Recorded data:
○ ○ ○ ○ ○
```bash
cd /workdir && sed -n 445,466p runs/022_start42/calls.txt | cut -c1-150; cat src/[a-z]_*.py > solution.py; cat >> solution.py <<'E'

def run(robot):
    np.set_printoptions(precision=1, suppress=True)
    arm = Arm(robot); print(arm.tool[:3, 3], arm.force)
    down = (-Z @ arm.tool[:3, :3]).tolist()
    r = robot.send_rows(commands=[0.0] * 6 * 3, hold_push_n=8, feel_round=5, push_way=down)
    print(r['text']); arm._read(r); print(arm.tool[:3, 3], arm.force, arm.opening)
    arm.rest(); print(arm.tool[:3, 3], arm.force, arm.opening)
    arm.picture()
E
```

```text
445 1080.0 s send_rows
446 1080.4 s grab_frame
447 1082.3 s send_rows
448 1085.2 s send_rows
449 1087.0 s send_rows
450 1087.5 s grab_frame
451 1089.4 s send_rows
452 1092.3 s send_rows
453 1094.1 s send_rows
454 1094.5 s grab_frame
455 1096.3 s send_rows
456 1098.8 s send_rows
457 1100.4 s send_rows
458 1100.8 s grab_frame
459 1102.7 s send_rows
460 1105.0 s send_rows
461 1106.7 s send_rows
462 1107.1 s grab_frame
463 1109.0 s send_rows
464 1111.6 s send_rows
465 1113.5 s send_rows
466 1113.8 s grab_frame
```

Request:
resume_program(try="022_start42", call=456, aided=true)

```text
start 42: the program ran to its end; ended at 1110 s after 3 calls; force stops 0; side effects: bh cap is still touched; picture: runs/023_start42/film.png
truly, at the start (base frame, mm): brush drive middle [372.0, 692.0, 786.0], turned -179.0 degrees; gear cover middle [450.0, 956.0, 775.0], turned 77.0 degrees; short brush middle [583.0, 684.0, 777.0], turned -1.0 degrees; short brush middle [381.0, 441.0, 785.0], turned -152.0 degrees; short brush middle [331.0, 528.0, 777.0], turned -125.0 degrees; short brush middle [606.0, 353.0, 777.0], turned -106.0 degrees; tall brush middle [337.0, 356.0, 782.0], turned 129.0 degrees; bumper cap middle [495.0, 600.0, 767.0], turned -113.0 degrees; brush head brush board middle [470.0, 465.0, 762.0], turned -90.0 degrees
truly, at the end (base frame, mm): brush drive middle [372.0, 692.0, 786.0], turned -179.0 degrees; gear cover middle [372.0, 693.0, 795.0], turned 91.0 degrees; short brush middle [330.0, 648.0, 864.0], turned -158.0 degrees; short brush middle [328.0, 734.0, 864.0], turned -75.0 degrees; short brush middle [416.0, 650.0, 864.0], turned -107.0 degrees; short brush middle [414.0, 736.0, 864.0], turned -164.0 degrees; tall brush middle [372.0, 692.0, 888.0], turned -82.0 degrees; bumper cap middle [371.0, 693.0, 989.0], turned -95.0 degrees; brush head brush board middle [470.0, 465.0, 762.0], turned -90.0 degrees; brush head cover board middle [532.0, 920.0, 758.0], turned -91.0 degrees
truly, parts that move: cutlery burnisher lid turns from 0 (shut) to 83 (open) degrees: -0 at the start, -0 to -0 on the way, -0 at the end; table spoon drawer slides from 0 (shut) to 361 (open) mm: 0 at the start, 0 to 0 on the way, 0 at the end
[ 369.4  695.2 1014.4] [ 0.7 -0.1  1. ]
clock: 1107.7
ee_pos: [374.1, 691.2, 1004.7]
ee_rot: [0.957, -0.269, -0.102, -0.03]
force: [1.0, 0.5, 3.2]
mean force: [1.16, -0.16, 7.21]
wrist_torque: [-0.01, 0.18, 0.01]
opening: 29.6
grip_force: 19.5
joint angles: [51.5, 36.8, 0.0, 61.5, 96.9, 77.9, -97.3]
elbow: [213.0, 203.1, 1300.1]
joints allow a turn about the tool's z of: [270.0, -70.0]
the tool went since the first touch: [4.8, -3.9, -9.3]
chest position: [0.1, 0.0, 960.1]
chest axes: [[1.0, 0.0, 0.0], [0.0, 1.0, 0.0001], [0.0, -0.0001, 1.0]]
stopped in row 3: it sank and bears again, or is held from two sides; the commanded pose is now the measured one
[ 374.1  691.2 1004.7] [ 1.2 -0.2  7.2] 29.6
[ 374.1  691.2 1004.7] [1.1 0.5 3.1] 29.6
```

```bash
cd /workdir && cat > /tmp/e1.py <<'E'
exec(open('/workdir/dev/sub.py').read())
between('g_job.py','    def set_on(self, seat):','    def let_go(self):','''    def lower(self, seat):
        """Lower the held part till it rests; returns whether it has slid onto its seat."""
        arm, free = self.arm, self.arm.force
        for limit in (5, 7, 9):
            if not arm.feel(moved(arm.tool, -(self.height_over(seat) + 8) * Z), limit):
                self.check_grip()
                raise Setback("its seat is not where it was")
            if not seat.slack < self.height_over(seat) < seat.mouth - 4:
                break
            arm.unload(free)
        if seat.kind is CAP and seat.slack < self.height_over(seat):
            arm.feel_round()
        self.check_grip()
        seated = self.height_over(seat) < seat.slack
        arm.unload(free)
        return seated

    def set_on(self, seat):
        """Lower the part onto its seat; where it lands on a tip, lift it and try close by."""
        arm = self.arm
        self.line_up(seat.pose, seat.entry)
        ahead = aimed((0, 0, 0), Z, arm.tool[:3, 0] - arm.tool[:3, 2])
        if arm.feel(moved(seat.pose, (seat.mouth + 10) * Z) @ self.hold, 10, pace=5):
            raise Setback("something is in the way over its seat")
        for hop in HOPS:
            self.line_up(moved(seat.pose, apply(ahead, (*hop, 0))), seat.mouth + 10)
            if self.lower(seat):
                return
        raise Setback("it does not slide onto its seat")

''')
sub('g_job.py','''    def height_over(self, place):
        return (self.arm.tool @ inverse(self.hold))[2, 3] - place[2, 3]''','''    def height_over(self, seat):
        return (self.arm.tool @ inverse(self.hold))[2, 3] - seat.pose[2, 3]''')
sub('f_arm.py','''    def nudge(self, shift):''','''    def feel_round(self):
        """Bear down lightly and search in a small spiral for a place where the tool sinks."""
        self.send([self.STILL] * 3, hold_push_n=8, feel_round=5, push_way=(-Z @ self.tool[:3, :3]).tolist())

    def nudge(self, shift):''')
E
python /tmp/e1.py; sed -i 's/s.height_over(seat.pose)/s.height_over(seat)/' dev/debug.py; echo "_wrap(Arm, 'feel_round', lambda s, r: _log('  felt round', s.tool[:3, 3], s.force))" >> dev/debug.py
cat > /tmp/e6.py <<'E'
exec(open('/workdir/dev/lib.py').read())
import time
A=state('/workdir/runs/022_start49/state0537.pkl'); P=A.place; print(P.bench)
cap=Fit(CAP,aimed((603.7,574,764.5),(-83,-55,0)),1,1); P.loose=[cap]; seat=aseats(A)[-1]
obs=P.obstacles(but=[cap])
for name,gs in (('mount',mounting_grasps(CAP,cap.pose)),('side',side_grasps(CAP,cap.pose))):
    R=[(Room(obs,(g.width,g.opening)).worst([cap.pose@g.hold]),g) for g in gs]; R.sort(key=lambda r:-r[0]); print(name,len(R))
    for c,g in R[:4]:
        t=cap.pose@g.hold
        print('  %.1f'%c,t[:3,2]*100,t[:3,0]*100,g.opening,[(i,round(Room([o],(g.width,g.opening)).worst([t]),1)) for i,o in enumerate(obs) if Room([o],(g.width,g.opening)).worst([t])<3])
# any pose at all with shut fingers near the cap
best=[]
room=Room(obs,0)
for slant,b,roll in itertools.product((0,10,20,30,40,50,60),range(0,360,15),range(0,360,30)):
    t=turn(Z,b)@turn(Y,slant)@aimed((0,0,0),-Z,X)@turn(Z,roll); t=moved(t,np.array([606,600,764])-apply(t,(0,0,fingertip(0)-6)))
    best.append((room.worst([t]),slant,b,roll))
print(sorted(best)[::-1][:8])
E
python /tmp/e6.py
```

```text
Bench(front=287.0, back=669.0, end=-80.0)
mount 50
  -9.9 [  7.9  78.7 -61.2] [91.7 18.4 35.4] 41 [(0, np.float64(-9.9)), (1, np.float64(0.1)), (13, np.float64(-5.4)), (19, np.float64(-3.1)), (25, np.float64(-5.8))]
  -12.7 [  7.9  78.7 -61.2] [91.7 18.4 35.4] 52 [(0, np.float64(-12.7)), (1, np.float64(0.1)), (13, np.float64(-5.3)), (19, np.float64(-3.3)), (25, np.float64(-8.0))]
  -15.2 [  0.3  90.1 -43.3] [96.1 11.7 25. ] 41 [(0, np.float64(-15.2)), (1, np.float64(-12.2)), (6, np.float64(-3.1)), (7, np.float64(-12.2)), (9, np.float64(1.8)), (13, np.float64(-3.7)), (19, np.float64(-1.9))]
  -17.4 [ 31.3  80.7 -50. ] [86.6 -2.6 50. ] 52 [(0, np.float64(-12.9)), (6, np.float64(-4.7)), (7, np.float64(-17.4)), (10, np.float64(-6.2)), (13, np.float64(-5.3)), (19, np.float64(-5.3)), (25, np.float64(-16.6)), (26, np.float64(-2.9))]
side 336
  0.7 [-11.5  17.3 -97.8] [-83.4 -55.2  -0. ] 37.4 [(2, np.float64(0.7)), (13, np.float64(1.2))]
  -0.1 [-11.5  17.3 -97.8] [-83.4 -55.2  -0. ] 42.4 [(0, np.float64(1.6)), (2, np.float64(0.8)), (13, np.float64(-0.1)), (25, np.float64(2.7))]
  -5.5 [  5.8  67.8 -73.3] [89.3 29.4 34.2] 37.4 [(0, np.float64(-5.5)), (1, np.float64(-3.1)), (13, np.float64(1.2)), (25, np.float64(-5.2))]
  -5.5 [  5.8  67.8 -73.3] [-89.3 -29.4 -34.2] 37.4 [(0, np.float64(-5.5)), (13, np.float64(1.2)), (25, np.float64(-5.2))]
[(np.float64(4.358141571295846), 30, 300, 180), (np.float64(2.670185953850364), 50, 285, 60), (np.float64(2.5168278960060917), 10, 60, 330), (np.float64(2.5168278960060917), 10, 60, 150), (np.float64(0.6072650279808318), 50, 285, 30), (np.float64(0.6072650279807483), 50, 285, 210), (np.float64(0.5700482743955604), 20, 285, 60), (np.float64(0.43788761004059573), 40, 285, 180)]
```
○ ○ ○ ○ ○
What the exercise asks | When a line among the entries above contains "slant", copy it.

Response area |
for slant,b,roll in itertools.product((0,10,20,30,40,50,60),range(0,360,15),range(0,360,30)):
    t=turn(Z,b)@turn(Y,slant)@aimed((0,0,0),-Z,X)@turn(Z,roll); t=moved(t,np.array([606,600,764])-apply(t,(0,0,fingertip(0)-6)))
    best.append((room.worst([t]),slant,b,roll))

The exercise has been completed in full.